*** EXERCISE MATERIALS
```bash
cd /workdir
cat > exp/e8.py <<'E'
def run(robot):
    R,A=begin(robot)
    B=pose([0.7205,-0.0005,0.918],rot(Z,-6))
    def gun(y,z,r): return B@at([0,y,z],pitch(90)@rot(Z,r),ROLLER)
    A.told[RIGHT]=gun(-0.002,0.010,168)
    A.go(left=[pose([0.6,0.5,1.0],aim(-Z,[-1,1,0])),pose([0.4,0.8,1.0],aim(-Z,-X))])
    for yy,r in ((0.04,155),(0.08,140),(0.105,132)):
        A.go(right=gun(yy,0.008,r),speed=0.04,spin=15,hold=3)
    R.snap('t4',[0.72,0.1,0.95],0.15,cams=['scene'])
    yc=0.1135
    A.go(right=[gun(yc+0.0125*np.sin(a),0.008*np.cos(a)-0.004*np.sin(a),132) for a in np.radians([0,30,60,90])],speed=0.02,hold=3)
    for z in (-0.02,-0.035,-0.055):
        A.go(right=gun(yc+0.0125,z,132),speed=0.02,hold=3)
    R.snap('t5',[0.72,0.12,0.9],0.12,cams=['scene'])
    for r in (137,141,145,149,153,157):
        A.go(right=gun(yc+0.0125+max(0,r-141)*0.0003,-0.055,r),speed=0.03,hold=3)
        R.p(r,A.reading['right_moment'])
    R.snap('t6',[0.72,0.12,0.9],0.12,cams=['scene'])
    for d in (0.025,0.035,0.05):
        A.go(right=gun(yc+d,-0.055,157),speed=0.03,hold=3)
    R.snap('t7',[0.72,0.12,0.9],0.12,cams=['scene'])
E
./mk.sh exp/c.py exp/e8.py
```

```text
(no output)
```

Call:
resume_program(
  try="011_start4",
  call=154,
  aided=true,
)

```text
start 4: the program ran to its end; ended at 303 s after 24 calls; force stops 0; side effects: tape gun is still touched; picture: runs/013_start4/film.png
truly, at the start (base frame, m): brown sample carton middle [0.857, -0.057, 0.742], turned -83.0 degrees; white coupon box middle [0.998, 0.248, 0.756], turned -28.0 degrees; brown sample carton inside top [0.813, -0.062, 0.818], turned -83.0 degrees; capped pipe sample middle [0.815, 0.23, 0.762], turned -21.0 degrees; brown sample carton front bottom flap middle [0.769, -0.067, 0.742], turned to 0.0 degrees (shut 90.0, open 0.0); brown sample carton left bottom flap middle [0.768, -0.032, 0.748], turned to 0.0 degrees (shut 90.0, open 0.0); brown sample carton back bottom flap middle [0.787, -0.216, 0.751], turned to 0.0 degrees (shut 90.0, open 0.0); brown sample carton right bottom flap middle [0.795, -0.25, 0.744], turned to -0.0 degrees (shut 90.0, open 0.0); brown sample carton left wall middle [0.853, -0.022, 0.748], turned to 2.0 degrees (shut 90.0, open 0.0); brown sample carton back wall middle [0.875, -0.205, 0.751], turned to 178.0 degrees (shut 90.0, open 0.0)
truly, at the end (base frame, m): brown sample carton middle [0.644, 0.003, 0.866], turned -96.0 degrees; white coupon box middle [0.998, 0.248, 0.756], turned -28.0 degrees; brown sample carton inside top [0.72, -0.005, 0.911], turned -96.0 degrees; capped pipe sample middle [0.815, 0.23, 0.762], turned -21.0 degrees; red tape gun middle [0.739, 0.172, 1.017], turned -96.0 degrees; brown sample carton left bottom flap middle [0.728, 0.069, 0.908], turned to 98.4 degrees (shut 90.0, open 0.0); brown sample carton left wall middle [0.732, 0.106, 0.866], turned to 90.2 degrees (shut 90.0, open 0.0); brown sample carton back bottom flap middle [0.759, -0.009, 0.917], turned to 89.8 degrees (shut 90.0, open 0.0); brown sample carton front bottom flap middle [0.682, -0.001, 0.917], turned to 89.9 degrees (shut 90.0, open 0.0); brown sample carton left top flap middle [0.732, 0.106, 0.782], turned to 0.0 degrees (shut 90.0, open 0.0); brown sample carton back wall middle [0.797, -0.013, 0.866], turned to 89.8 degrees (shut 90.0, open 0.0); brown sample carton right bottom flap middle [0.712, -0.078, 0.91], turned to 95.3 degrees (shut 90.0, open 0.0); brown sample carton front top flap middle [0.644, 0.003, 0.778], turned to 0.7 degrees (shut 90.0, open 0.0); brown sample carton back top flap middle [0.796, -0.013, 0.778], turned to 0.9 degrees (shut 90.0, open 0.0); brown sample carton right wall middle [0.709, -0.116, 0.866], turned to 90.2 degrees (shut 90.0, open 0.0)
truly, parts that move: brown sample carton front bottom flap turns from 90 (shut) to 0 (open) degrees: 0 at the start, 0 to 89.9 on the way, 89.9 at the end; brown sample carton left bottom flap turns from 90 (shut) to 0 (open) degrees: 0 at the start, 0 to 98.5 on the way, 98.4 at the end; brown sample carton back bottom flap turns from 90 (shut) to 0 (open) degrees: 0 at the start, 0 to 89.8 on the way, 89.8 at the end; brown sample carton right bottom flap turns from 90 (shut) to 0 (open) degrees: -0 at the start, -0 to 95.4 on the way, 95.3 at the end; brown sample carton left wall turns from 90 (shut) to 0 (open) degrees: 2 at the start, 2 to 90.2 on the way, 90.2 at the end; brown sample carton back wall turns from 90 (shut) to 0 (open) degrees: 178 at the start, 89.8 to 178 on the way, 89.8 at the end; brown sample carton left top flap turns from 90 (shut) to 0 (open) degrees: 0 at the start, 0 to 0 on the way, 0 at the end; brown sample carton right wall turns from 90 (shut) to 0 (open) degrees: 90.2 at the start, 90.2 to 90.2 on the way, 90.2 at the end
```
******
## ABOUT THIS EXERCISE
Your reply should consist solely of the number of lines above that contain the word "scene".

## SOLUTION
4